Huyendo al llamado

Sammy Díaz

Jonás es el quinto de los profetas menores y el libro es realmente muy corto y distinto de todos los relatos de profetas. Este Jonás es un profeta que Dios llama para predicar la conversión  a los enemigos del pueblo de Israel. Todo el relato es una ironía. Lo manda a Nínive en la confluencia de los ríos Tigres y el Eufrates, ciudad comercial importante de Babilonia, ubicada cerca de la que hoy es Mosul, en Irak. Jonás enseguida se puso en camino para huir a Tarsis, que quedaba bien lejos, posiblemente cerca del  hoy puerto de Cádiz, en España. Durante la travesía se forma una tormenta y los marineros paganos les rezan a sus distintos dioses, y Jonás se acuesta a dormir. Cuando lo despiertan y le piden que le rece a su Dios, al fin  admite que él está huyendo de Dios y la tormenta es por su  culpa. Y si lo lanzan al mar se aplacaría la tormenta. Irónicamente, los compañeros paganos tratan de salvar la nave remando hacia tierra para no tener que tirarlo, pero, cuando se convencen de que no hay otra alternativa, le piden a Dios perdón por lanzarlo al mar; la tormenta se calma y los marineros paganos se convierten al Dios verdadero. Jonás llega al fondo del océano y se siente perdido, pero el Señor envía un gran pez que se lo trague. Otra ironía del relato: un temido monstruo marino es la salvación de Jonás. En el vientre del pez se arrepiente y Dios le da otra oportunidad. El pez lo deja en la costa y Jonás se va a Nínive. Predica que en cuarenta días va a ser destruida. El pueblo empieza a hacer penitencia, llega a oídos del rey, que también hace penitencia y ordena a todos hacer ayuno. Al ver esto, Dios cambia de opinión y decide no castigar a Nínive. Jonás, en vez de sentirse contento de que su prédica diera frutos, se siente disgustado y le dice a Dios que por eso había huido a Tarsis.
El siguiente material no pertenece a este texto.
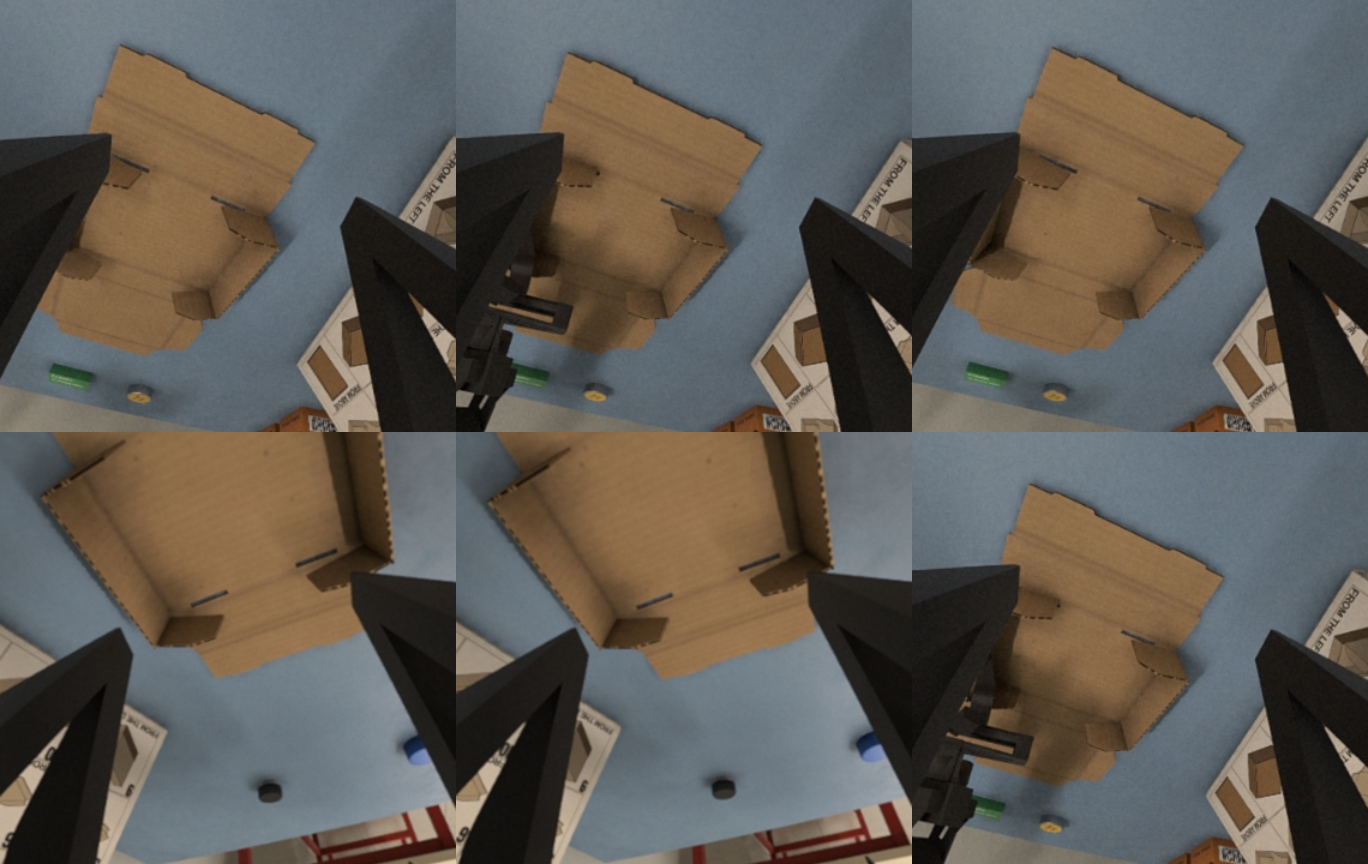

Porque sabía que era un Dios clemente y misericordioso, paciente y lleno de bondad, siempre dispuesto a perdonar,  y termina diciéndole que no puede vivir si Él perdona a los enemigos. Yahvé  le pregunta: “¿Tienes razón para ponerte así?” Jonás se va fuera de la ciudad y se hace una choza para esperar lo que sucederá. Dios hace crecer un árbol de ricino para que le dé sombra, y al día siguiente manda un gusano a destruir el árbol. Jonás se enfada de nuevo y Yahvé le dice: “Te afliges por un árbol que no te ha costado nadah que no has hecho crecer ¿Cómo yo no voy a tener lástima de Ninive, con 120,000 personas y muchos animales?”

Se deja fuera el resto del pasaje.